Now everything works fine, and the gRPC call is canceled when needed.

3. Encapsulating Cancellation Logic

The only issue is that if we have multiple streaming calls, we would need to repeat this cancellation logic for each one. To simplify our code and avoid duplication, we can encapsulate this cancellation logic into our custom observer, by introducing an observe method. This method will accept the request and a BiConsumer representing the RPC we want to execute.
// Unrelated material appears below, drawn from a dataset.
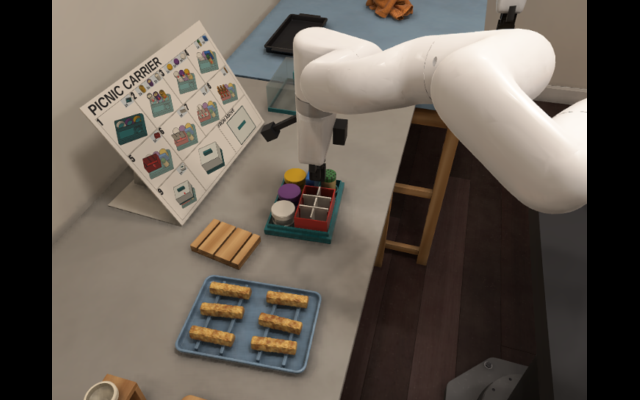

The observe method will be responsible for creating a cancellable context, executing the call within that context, and returning a Flux with a registered callback for canceling the call:

public abstract class ReactiveStreamObserver<T, S> implements StreamObserver<S> {

    // ...

    public <R> Flux<T> observe(R request, BiConsumer<R, StreamObserver<S>> consumer) {
        var context = Context.current().fork().withCancellation();
        context.run(() -> consumer.accept(request, this));
        return sink.asFlux().doFinally(signalType -> context.cancel(new RuntimeException("Context closed by " + signalType.name())));
    }
}

We can now utilize the observe in all streaming calls, making our code more concise and reusable:

public class StockApplication {

    // ...

    private Flux<StockPrice> getStockPrice(String symbol) {
        var observer = new ReactiveStreamObserver<StockPrice, StockPriceResponse>() {
            @Override
            public StockPrice process(StockPriceResponse value) {
                return new StockPrice(value.getSymbol(), value.getPrice());
            }
        };
        StockPriceRequest request = StockPriceRequest.newBuilder().setSymbol(symbol).build();

        return observer.observe(request, stub::getPrice);
    }
}

4. Conclusion

In this article, we explored the mapping of gRPC streams to an external API that uses reactive streams. By leveraging a custom observer and incorporating cancellation logic, we were able to seamlessly integrate gRPC streaming with Spring WebFlux, enabling the reactive handling of data streams. This approach provides a concise and reusable solution for bridging the gap between gRPC and reactive systems.

Full source code can be found on GitHub.